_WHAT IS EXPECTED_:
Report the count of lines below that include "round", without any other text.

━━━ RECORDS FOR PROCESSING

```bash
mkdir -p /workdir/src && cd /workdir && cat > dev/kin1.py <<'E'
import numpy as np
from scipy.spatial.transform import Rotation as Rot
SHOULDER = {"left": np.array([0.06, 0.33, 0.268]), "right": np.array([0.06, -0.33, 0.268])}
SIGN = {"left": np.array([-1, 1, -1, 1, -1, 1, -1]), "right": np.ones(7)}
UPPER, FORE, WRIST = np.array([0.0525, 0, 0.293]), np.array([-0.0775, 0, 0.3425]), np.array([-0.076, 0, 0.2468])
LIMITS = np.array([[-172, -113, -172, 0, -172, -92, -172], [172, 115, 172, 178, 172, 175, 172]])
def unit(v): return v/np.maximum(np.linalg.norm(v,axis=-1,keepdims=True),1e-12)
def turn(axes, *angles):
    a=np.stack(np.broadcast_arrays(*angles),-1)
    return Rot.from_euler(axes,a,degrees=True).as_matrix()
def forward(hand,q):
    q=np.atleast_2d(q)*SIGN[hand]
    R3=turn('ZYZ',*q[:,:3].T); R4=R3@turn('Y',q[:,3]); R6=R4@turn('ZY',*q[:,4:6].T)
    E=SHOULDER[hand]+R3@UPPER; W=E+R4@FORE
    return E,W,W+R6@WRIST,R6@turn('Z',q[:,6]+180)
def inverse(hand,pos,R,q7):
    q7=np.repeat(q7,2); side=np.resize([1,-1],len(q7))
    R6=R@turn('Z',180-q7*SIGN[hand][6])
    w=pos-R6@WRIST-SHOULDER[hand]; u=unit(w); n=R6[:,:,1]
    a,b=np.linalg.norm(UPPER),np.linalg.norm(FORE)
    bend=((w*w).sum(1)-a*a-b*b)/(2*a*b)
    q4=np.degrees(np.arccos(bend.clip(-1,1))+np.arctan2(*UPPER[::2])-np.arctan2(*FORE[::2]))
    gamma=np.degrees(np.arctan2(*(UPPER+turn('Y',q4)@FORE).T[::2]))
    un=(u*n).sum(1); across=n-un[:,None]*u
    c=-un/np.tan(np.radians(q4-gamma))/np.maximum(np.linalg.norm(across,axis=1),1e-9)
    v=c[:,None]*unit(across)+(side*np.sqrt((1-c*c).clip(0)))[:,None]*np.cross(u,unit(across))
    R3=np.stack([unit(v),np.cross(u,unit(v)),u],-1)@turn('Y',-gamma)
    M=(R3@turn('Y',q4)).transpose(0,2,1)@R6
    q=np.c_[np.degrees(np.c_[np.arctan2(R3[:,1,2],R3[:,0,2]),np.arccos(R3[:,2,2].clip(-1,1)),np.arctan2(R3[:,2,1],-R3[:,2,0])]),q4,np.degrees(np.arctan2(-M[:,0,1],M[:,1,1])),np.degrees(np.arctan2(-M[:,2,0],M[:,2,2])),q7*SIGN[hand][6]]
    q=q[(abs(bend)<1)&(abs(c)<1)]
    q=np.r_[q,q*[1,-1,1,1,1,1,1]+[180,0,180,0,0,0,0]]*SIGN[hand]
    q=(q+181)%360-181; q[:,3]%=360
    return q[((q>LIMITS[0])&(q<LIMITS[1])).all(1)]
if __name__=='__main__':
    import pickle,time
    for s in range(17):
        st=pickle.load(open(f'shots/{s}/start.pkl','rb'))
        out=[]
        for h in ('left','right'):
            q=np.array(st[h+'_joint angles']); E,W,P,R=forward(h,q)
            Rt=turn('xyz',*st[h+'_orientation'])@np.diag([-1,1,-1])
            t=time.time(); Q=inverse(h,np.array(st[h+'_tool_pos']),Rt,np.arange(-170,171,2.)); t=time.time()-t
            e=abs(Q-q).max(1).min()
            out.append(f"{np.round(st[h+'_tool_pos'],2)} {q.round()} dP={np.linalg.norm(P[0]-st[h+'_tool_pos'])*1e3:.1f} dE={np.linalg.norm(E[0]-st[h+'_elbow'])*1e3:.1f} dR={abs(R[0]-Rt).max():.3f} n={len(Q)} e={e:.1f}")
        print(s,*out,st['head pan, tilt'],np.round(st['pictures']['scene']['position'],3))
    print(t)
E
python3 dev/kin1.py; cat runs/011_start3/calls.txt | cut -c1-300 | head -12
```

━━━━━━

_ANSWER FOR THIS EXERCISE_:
2